Crítica livros/história
Vibrante, livro sobre Napoleão exige conhecimento histórico
Narrativa acompanha fatos dos 3 dias finais do imperador francês no poder
"Bouquinistes" são vendedores de livros usados e gravuras, instalados em bancas ao longo do rio Sena, no centro de Paris. Existe uma banca que se especializa em um único tema: a era napoleônica. Não faltam livros. O historiador francês Jean-Paul Bertaud é autor de vários deles.
É praticamente impossível para uma pessoa ler em vida tudo o que já se escreveu sobre Napoleão Bonaparte (1769-1821). Seus exércitos marcharam até a Rússia, no leste, e até Portugal, no oeste europeu. No caminho, foram moldando a sociedade desses países, à luz da Revolução Francesa de 1789.
Mesmo sabendo da abundância de livros sobre o tema, Bertaud conseguiu produzir uma obra original. Seu foco consiste apenas nos três últimos dias de governo do imperador francês, 21, 22 e 23 de junho de 1815.
EVENTOS
A escolha é curiosa, quando se pensa que um dos marcos da historiografia francesa do século 20 é a chamada Escola dos Annales, em que se enfatizava os processos históricos de "longa duração", com grande destaque para as influências de fatores sociais, econômicos e geográficos, em vez do tempo curto da história dos "eventos".
Três dias de "eventos" parecem muito pouco, mas outros autores, especialmente os de língua inglesa, fizeram coisa parecida. Como "Cinco Dias em Londres", de John Lukacs, que narra os eventos dramáticos em maio de 1940, quando a Grã-Bretanha estava ameaçada pela Alemanha nazista, e poderia pedir a paz, depois da derrota francesa.
O que estes dois livros têm em comum é o foco em dois dos mais importantes personagens históricos de suas épocas --Napoleão e o primeiro-ministro britânico Winston Churchill.
Outro ponto em comum nestas brevíssimas histórias é que são livros que podem ser lidos como romances de aventura, autênticos "thrillers" políticos.
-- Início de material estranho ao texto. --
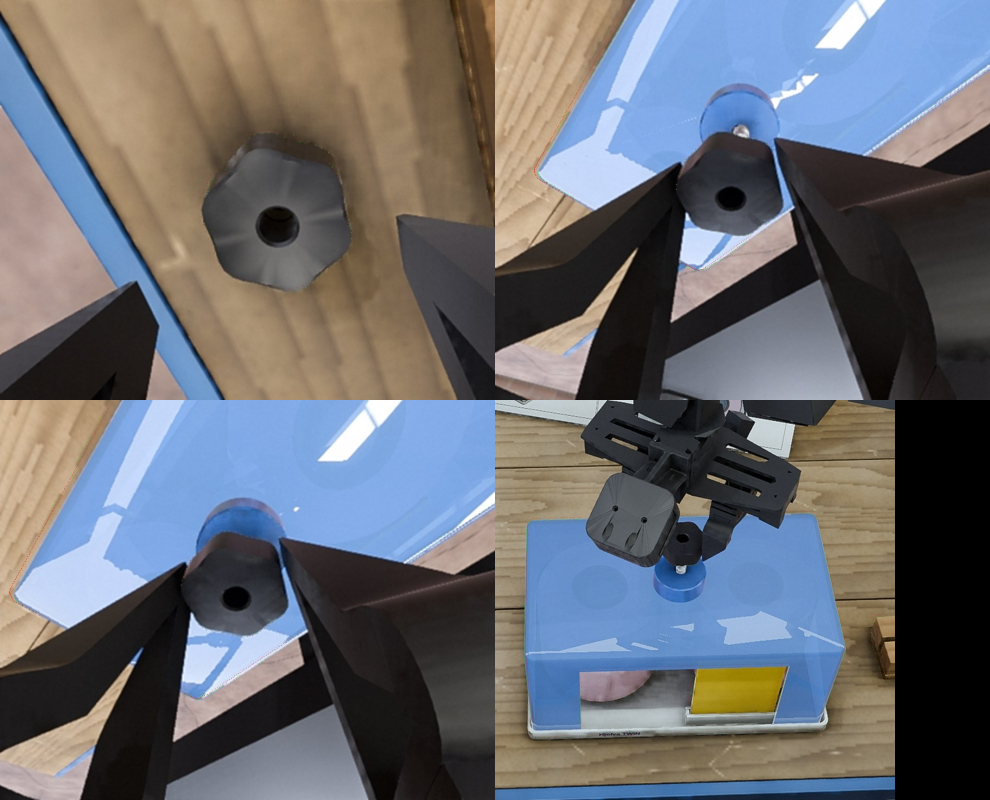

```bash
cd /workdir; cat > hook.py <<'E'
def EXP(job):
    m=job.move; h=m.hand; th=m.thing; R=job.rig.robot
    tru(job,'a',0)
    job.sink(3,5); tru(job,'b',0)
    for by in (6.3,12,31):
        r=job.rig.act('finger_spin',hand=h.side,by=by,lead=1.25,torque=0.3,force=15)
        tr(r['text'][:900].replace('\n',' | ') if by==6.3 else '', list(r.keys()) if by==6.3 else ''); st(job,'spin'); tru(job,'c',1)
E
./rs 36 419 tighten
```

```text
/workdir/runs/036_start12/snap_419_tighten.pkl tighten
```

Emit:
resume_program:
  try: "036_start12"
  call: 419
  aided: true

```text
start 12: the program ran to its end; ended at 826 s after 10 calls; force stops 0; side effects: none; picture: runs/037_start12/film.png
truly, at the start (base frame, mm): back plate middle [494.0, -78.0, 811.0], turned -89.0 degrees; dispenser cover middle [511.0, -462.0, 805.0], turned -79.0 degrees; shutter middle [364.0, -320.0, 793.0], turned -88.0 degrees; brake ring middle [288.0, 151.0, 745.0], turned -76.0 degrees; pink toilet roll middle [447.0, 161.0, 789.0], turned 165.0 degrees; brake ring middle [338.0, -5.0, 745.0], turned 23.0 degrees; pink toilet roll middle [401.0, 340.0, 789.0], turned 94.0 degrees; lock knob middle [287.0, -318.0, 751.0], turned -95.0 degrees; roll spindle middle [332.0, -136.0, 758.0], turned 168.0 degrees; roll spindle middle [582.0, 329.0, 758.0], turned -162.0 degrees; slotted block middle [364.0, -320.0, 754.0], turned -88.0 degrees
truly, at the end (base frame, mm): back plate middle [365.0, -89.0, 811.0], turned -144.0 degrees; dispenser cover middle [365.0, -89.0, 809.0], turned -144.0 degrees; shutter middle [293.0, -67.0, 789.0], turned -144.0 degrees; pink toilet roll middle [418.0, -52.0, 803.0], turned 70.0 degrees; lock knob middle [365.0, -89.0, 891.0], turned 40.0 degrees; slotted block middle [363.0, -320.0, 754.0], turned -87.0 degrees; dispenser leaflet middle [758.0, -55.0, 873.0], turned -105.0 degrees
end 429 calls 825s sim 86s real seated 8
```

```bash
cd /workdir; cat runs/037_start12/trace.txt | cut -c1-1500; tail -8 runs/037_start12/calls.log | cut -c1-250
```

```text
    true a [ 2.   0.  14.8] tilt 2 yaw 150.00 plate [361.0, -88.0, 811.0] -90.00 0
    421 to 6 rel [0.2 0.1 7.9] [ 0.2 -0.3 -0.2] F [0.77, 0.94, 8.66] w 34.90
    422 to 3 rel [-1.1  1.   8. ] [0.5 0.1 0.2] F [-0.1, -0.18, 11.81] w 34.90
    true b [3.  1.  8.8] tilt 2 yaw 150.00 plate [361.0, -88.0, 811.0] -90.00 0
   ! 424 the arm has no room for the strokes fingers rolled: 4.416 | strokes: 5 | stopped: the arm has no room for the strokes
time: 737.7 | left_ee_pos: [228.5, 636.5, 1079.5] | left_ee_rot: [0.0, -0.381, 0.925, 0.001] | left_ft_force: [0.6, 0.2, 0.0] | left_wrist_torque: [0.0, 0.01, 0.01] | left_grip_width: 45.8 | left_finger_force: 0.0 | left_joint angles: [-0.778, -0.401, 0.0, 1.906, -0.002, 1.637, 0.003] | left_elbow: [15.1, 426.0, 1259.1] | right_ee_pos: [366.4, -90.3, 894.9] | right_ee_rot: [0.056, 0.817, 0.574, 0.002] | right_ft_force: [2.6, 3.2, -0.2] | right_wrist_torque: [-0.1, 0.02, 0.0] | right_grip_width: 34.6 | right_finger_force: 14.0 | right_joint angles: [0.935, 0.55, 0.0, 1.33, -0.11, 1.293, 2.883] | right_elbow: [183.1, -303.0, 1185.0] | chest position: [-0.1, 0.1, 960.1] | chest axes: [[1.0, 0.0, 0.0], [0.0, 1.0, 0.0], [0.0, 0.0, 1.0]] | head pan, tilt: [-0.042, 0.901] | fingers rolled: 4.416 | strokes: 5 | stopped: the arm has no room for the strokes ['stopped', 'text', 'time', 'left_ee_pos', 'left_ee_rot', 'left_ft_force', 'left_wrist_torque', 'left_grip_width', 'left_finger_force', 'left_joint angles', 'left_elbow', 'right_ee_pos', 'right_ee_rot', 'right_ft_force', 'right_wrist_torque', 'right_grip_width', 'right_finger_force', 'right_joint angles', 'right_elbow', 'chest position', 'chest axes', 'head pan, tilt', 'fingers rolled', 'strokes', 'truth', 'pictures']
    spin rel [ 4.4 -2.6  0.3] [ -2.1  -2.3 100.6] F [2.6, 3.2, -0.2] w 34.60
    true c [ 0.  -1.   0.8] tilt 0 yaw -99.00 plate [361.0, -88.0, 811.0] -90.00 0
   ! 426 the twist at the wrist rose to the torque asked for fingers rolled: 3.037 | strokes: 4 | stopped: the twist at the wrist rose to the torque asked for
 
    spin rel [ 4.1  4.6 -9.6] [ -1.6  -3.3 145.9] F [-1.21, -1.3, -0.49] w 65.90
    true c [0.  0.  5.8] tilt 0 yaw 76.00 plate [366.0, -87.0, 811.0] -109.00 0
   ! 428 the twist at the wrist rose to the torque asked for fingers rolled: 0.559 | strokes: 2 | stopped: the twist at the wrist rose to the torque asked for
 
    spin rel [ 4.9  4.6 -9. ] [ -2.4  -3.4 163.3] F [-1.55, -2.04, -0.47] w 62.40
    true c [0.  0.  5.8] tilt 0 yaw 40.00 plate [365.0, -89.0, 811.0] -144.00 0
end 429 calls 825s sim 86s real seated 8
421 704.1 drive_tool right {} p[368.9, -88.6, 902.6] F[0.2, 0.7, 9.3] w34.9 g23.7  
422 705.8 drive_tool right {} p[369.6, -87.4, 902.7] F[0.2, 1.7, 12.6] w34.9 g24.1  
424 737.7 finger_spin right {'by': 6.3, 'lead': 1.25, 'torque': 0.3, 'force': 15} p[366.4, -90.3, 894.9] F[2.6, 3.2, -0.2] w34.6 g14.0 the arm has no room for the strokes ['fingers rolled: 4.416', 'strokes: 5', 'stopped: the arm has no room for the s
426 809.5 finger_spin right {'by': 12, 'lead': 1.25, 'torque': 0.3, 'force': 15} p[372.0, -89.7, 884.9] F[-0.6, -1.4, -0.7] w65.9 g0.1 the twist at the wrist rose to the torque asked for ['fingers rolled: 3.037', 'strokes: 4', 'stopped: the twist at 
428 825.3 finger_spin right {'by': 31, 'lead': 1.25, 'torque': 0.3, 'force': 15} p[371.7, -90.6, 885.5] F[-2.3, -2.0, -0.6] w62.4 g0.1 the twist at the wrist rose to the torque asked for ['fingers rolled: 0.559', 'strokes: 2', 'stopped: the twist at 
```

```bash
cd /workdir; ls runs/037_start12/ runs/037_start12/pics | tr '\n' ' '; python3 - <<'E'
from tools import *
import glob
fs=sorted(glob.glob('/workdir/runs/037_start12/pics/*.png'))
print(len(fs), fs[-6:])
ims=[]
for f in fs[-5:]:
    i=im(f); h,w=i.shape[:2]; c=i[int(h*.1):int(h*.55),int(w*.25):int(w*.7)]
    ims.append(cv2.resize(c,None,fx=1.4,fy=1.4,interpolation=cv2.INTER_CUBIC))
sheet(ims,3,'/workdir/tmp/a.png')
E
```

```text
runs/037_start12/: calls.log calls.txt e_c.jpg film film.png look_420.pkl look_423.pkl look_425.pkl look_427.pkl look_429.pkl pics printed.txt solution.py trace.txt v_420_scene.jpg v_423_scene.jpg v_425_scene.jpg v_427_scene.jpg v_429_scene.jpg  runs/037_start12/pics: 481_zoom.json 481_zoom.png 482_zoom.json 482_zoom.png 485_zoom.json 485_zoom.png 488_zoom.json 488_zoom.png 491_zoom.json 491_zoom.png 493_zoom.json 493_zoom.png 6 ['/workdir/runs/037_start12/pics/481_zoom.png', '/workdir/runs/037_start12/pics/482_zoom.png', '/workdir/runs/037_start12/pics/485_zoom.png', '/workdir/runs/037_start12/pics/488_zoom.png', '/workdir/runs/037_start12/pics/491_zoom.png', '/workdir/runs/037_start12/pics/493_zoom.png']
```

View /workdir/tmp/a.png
As intrigas, traições, discursos apaixonados --e mesmo os ocasionais momentos de humor-- são de fazer inveja a qualquer escritor de ficção.
DÚVIDAS
O livro de Bertaud, porém, tem um grave problema: devem ser poucos os leitores brasileiros capazes de entendê-lo completamente. É preciso conhecer muito bem a história do período para saber, por exemplo, quem é Joseph Fouché (1759-1820), chefe de polícia e político oportunista, e um dos principais conspiradores contra o imperador em seus últimos três dias.
Ou para saber a distinção entre jacobinos, "montagnards", liberais, realistas ou bonapartistas. E quem era o quê e quando, pois virar a casaca era um esporte popular.
A tradução é competente e há muitas notas explicativas. Mas, para alguém chegar ao completo entendimento, seria preciso muito mais.
"Acorrentado à rocha de Santa Helena, Napoleão ganha o perfil de um messias", escreve Bertaud. Os seguidores de Bonaparte transformaram o imperador autocrata no herdeiro da revolução, "mártir que se sacrificou para não mais se derramar o sangue francês" (isso depois de quase 1 milhão de franceses mortos nas guerras da Revolução e de Napoleão).
O próprio Bertaud compartilha dessa admiração hagiográfica: "A abdicação está menos envolta no crepúsculo de um deus sacrificado do que na luz dos homens que rompem cadeias".